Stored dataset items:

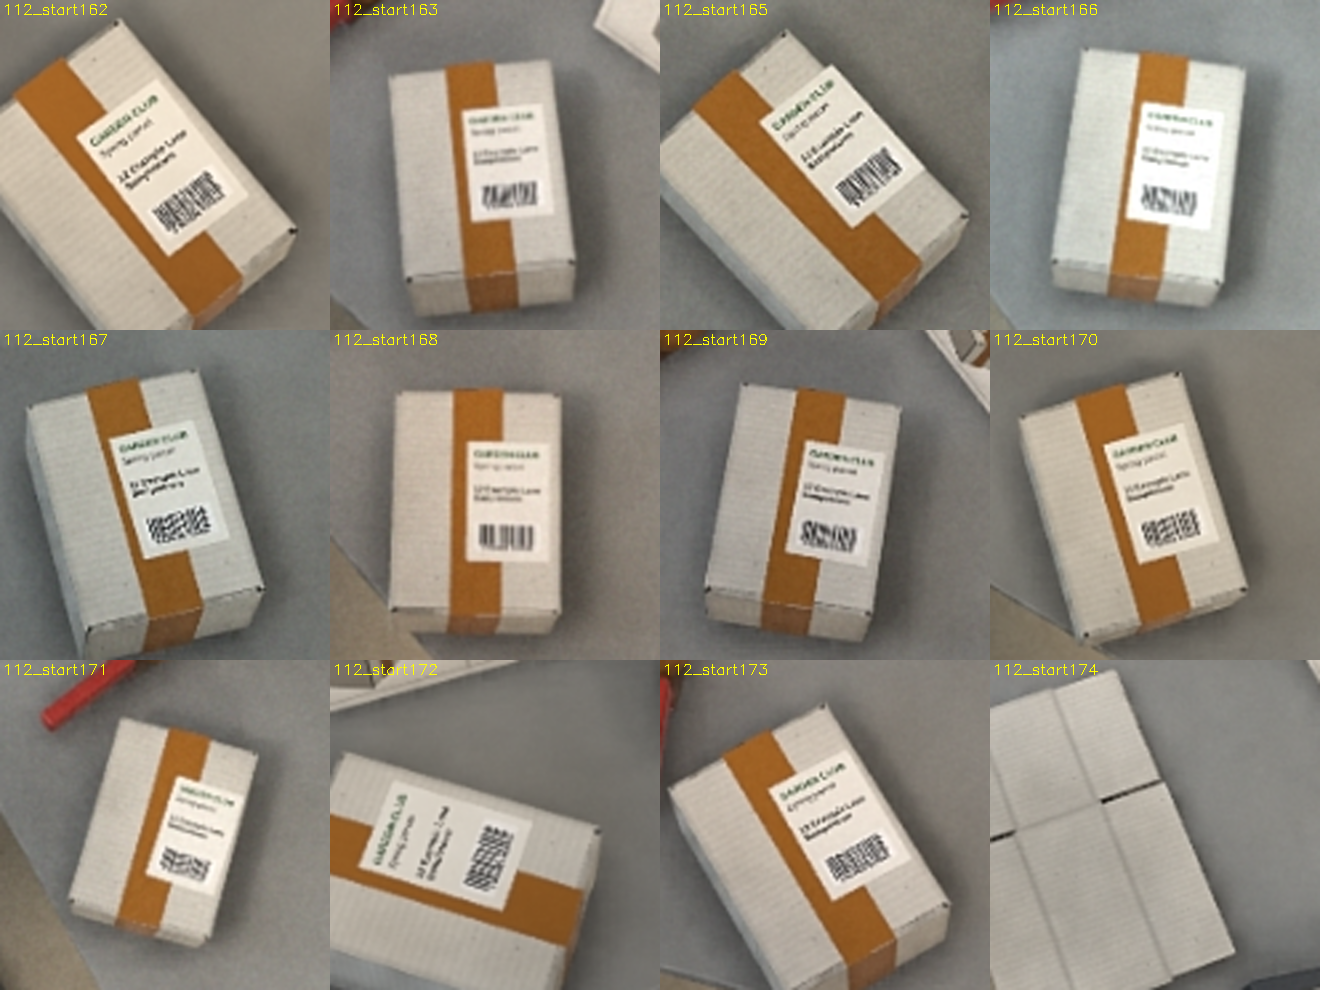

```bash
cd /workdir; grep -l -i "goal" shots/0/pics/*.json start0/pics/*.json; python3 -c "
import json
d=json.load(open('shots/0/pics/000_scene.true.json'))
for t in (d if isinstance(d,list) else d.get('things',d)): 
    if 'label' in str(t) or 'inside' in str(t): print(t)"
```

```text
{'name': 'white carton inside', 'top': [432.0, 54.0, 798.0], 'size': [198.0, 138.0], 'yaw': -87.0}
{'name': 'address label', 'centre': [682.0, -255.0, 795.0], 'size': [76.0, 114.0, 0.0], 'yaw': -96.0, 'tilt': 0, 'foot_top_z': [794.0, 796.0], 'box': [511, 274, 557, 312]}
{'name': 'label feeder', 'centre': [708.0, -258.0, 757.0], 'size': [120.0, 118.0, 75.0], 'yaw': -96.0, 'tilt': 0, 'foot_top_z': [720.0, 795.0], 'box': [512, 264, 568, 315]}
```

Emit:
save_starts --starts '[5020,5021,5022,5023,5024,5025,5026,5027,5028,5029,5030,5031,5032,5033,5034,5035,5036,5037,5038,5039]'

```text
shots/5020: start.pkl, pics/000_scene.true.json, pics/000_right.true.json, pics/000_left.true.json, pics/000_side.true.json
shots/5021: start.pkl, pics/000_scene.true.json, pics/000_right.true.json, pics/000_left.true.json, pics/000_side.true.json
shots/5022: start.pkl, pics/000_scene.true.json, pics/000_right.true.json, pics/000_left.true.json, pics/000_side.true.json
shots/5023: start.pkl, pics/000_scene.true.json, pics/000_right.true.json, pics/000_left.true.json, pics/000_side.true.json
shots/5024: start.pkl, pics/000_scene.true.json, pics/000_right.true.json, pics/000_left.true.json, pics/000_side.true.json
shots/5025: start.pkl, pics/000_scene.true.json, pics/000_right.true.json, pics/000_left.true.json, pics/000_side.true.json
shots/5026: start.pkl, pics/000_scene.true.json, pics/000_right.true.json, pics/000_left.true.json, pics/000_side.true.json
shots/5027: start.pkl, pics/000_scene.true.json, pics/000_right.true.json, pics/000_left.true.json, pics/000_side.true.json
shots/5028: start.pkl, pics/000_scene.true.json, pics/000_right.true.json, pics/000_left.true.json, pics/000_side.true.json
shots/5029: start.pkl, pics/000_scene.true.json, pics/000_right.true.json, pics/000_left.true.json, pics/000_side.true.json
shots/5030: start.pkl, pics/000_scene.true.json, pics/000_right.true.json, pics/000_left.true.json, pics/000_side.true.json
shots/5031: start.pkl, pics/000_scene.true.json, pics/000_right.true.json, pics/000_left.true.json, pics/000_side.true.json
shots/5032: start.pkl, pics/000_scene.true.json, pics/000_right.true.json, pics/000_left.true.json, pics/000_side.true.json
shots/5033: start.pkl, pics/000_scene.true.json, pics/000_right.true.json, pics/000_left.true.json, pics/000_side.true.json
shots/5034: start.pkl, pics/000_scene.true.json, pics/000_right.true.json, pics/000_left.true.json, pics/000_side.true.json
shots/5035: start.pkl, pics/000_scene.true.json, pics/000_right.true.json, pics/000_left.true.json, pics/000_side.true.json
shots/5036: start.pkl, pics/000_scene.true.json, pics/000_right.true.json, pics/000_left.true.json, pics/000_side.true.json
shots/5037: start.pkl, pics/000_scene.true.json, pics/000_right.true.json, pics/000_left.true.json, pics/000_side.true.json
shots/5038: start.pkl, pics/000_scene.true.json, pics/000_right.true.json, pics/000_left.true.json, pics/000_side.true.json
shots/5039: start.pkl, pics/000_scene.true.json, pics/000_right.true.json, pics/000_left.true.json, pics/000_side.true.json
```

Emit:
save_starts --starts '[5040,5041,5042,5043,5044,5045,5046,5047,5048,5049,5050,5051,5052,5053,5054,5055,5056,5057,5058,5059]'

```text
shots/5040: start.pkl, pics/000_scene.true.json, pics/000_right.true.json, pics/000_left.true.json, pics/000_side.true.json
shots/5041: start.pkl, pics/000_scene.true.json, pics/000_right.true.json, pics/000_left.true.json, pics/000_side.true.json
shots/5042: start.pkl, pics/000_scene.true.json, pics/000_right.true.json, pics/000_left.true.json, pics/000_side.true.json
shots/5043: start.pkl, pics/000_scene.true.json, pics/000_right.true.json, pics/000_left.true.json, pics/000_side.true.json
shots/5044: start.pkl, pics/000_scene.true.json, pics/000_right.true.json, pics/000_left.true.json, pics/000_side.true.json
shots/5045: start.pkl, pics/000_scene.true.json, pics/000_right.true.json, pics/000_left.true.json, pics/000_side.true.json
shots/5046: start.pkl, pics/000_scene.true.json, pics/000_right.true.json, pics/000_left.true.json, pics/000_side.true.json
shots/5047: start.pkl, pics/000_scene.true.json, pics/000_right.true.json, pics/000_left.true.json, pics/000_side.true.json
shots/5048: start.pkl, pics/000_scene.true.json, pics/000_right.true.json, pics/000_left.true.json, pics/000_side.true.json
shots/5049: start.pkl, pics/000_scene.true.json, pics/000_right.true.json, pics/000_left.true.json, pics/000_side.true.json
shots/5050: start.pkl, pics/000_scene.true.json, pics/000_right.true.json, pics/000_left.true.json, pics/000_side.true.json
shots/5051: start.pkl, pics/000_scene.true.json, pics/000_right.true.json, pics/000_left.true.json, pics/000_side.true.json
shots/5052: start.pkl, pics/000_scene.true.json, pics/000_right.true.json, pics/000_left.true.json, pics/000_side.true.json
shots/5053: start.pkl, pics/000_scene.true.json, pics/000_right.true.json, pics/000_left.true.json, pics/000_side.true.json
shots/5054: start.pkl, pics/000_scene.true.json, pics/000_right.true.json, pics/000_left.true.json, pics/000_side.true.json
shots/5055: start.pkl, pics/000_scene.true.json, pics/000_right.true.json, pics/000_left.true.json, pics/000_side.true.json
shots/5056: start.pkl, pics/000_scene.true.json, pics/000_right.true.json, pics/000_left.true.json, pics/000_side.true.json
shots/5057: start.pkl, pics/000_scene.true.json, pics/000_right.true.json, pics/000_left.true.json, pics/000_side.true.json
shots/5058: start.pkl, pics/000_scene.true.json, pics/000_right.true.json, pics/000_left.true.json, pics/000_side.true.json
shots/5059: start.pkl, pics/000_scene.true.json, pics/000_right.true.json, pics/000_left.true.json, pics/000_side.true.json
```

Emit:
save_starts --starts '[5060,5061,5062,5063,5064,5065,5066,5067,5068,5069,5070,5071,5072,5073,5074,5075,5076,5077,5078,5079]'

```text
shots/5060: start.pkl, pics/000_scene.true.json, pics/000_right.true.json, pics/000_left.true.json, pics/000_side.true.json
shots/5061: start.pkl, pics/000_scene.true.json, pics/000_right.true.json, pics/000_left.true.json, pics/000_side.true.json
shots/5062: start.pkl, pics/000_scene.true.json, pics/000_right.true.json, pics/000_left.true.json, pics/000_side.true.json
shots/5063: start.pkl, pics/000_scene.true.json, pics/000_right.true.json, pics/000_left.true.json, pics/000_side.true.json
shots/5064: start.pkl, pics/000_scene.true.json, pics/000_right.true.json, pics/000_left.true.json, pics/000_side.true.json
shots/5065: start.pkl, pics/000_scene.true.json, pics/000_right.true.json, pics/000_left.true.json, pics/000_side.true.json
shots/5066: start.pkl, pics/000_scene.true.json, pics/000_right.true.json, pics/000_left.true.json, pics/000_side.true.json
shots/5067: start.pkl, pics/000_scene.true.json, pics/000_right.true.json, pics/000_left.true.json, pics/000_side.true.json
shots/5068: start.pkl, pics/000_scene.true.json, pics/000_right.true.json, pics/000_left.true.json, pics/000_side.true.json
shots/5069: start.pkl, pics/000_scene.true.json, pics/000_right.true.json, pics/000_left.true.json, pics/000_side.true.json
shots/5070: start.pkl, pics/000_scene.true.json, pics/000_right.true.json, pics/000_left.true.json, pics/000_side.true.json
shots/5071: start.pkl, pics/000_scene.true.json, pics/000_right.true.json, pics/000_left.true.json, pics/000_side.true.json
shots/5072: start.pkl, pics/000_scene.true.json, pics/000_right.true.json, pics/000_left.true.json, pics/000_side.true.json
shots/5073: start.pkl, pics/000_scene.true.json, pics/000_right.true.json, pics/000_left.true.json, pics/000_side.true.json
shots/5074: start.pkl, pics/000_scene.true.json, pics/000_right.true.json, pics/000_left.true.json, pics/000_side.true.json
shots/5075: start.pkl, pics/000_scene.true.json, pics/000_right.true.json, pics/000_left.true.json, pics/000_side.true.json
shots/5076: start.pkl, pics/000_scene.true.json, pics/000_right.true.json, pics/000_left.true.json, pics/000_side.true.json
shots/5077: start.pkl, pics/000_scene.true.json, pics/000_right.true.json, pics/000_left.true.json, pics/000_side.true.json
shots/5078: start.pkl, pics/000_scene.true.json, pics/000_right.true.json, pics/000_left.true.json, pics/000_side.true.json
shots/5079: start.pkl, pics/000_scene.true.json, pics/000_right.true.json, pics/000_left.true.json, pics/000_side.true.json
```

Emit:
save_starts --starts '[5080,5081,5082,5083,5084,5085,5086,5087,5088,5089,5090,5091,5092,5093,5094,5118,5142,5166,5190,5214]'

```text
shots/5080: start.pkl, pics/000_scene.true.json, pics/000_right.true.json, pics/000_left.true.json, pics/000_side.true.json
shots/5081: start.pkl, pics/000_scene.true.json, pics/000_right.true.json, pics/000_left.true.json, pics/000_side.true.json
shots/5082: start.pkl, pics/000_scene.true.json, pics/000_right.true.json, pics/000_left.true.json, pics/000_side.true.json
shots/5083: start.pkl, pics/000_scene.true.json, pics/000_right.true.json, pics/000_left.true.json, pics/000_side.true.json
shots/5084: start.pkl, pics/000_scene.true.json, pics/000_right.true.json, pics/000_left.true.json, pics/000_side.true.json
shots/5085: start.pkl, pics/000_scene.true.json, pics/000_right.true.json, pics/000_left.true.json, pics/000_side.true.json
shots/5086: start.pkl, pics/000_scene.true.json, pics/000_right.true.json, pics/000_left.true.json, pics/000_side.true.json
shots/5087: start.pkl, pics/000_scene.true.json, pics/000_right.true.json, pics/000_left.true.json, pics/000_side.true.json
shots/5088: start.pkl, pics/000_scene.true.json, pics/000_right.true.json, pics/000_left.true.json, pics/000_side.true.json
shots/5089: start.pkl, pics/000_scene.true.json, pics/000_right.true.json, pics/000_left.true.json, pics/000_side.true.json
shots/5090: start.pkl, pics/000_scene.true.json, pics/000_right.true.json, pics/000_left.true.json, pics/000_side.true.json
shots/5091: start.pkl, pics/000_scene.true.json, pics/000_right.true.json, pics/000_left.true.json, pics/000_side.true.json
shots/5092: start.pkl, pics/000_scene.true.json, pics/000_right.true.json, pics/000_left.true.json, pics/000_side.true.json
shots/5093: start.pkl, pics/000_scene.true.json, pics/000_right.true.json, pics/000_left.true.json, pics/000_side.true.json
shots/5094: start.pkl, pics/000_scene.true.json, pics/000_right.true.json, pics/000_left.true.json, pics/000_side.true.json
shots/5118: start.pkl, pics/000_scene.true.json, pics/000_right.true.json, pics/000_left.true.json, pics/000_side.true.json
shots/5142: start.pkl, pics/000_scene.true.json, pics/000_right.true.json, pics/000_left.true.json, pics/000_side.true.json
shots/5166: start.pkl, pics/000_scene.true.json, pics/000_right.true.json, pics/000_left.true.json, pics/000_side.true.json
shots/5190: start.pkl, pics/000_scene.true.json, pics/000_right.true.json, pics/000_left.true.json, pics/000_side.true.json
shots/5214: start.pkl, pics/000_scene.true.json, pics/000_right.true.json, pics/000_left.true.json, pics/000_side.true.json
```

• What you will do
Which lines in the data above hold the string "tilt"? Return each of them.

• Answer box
{'name': 'address label', 'centre': [682.0, -255.0, 795.0], 'size': [76.0, 114.0, 0.0], 'yaw': -96.0, 'tilt': 0, 'foot_top_z': [794.0, 796.0], 'box': [511, 274, 557, 312]}
{'name': 'label feeder', 'centre': [708.0, -258.0, 757.0], 'size': [120.0, 118.0, 75.0], 'yaw': -96.0, 'tilt': 0, 'foot_top_z': [720.0, 795.0], 'box': [512, 264, 568, 315]}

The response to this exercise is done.